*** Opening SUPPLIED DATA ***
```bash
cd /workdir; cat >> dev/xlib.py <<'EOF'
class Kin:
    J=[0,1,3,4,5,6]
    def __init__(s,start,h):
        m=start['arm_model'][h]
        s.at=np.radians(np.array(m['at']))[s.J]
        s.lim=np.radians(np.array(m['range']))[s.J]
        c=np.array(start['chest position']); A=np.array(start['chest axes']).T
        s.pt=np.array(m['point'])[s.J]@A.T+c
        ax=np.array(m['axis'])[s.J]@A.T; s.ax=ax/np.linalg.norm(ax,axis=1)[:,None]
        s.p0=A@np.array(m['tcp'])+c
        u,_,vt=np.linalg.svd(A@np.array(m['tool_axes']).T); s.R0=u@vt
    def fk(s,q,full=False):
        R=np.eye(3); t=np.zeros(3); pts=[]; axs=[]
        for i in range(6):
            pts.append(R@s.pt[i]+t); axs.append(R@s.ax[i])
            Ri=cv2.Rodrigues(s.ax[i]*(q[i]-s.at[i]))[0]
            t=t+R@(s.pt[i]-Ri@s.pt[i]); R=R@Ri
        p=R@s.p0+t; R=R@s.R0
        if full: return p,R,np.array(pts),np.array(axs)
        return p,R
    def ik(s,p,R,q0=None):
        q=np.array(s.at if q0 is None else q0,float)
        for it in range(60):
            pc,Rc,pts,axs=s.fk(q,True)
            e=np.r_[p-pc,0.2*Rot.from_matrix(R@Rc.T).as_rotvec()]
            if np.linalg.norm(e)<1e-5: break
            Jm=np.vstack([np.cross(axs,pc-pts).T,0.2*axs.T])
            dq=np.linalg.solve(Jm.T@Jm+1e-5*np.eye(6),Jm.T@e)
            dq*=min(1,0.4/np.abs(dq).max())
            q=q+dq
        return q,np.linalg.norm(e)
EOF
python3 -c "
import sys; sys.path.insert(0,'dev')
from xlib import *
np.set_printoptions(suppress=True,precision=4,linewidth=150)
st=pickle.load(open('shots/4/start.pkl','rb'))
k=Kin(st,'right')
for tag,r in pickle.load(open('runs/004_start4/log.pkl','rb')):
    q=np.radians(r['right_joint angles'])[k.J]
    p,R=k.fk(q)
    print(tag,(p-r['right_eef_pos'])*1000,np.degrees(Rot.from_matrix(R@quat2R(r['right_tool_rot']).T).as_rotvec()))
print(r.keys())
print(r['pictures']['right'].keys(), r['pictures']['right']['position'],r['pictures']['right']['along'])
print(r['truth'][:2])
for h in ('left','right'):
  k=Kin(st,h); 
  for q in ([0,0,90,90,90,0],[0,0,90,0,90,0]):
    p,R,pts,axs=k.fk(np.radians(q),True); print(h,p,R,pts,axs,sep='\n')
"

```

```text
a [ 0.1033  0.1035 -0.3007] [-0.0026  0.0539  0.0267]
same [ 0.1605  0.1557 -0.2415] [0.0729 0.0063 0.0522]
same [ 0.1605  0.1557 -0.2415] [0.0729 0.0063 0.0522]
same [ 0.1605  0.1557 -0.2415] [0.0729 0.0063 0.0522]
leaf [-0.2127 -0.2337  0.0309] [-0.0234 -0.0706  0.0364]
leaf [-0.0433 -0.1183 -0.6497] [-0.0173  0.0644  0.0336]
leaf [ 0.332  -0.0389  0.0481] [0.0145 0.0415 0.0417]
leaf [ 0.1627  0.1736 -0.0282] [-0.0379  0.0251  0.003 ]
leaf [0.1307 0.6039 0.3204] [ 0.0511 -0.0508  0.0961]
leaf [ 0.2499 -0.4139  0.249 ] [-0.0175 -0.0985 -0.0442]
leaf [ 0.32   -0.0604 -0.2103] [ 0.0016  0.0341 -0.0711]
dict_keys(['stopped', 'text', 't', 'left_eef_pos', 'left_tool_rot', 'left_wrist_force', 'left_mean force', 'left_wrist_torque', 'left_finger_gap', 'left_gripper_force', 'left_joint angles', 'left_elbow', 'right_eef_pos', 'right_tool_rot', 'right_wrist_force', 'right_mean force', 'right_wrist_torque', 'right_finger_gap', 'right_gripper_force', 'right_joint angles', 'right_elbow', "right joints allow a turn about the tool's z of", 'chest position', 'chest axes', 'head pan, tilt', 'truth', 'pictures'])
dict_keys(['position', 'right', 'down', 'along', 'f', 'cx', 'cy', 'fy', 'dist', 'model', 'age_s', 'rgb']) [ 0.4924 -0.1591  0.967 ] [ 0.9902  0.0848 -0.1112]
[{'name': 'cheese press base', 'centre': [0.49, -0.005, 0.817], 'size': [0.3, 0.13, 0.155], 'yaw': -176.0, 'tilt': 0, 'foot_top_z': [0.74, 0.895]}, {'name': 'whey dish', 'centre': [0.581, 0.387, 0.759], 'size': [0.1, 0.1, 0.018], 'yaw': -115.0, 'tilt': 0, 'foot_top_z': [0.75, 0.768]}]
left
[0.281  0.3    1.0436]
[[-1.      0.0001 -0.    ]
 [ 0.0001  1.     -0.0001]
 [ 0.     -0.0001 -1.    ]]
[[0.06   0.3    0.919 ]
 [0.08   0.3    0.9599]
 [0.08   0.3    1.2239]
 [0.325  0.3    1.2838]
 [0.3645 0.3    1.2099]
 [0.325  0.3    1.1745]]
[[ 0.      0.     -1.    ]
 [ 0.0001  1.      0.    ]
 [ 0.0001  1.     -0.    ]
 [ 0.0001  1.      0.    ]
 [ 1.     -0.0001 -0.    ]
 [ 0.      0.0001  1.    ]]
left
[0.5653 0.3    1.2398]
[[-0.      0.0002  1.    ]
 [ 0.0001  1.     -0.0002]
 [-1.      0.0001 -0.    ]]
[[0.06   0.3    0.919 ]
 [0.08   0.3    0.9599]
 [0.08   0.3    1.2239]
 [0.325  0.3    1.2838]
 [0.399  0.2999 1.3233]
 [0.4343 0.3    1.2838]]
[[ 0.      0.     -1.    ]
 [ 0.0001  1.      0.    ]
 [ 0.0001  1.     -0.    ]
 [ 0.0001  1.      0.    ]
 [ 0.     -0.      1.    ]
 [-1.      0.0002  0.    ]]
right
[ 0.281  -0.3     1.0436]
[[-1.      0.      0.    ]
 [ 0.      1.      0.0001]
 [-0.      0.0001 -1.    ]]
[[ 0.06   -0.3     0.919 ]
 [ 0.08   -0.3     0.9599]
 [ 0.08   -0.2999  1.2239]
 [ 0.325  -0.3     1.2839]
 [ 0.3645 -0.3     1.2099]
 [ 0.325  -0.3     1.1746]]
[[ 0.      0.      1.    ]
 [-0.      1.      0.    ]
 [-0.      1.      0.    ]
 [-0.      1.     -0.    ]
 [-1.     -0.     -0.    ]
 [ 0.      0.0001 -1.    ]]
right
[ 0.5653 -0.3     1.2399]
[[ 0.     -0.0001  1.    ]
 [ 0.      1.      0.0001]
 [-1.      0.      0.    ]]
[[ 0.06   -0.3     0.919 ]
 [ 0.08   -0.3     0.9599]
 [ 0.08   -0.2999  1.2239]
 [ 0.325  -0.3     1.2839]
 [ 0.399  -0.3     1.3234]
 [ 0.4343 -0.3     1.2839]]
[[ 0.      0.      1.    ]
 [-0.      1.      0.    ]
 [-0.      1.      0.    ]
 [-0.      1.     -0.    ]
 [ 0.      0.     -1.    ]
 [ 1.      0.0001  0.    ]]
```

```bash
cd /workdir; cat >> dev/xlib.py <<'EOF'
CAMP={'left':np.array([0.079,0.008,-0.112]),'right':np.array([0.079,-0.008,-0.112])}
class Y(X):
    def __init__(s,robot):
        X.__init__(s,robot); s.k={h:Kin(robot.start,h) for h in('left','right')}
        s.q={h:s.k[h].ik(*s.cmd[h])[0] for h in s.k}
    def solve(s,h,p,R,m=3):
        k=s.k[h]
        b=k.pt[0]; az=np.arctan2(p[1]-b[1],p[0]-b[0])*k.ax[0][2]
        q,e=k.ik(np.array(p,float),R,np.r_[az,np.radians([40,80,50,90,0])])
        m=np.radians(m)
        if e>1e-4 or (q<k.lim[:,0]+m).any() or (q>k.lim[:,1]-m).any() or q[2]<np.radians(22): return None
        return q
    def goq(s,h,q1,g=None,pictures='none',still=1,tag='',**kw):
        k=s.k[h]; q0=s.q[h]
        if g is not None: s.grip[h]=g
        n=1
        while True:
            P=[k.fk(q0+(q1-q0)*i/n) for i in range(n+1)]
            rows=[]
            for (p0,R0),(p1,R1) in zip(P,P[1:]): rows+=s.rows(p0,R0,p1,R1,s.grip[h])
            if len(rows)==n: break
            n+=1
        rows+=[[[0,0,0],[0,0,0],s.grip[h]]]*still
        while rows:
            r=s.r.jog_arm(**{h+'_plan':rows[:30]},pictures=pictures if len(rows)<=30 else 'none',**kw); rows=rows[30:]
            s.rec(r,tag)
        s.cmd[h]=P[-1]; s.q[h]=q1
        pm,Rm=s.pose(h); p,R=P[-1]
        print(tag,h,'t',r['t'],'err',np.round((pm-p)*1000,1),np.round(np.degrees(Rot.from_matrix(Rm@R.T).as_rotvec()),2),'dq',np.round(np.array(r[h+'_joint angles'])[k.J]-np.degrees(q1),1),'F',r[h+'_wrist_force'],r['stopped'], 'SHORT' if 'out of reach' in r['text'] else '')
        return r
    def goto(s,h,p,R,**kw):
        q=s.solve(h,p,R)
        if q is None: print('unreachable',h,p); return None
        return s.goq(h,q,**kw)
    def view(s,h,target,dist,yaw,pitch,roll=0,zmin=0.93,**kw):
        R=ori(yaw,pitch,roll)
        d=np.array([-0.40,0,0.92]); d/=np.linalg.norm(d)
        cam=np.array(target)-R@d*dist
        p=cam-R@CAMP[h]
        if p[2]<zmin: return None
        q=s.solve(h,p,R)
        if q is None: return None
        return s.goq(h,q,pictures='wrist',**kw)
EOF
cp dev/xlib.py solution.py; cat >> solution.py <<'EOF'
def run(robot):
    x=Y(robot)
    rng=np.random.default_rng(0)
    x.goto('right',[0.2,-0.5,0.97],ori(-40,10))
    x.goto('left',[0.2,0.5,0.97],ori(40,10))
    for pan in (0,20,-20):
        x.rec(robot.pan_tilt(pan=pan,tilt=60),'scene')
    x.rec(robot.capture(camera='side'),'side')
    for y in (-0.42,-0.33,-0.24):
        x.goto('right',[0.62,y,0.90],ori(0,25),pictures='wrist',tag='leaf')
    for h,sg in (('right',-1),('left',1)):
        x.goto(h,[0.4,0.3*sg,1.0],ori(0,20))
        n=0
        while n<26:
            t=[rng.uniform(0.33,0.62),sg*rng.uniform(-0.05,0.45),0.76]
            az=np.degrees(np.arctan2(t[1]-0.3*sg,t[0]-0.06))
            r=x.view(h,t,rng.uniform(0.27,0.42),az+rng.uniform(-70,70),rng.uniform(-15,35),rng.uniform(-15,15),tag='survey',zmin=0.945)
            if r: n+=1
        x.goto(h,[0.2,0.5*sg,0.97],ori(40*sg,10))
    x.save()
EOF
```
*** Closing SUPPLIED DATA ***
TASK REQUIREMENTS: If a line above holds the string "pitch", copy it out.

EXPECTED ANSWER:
    def view(s,h,target,dist,yaw,pitch,roll=0,zmin=0.93,**kw):
        R=ori(yaw,pitch,roll)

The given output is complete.